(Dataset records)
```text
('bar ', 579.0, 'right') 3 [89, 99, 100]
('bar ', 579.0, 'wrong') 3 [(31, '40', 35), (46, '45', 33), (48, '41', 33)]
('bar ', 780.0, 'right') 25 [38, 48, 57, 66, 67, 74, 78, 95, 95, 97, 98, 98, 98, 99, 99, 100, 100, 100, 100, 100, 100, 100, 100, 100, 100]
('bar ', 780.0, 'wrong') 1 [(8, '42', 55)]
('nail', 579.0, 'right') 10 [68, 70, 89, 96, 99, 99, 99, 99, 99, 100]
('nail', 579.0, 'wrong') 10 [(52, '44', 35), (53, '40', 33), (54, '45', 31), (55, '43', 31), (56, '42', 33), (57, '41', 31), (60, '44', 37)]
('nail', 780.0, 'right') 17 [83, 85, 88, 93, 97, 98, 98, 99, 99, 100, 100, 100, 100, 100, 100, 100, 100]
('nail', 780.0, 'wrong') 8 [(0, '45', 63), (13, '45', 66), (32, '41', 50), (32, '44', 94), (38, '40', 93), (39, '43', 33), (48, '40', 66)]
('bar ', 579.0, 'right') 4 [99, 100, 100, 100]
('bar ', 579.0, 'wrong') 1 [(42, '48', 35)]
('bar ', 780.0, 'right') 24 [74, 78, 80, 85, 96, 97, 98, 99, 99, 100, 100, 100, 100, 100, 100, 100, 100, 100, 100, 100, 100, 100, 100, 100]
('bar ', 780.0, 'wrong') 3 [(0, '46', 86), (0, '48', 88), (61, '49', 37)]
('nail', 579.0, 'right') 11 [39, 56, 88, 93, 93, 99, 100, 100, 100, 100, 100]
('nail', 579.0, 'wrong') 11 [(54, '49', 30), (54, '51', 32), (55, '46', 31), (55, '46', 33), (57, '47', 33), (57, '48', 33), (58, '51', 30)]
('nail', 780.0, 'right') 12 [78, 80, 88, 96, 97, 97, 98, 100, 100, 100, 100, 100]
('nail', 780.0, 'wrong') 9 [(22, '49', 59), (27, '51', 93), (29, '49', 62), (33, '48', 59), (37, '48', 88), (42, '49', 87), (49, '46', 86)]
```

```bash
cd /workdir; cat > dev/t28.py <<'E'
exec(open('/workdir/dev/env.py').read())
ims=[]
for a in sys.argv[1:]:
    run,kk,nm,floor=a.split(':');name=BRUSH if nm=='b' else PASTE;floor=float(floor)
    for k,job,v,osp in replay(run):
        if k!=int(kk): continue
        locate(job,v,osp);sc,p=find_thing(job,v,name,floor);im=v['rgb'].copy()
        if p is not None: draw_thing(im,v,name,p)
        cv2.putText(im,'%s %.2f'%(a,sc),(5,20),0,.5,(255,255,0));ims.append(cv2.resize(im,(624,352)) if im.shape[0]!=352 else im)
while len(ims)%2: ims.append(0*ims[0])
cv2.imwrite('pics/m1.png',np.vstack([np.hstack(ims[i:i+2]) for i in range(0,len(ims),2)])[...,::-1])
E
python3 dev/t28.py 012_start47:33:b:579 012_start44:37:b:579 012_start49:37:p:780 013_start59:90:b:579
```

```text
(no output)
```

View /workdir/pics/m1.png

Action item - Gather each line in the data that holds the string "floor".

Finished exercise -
    run,kk,nm,floor=a.split(':');name=BRUSH if nm=='b' else PASTE;floor=float(floor)
        locate(job,v,osp);sc,p=find_thing(job,v,name,floor);im=v['rgb'].copy()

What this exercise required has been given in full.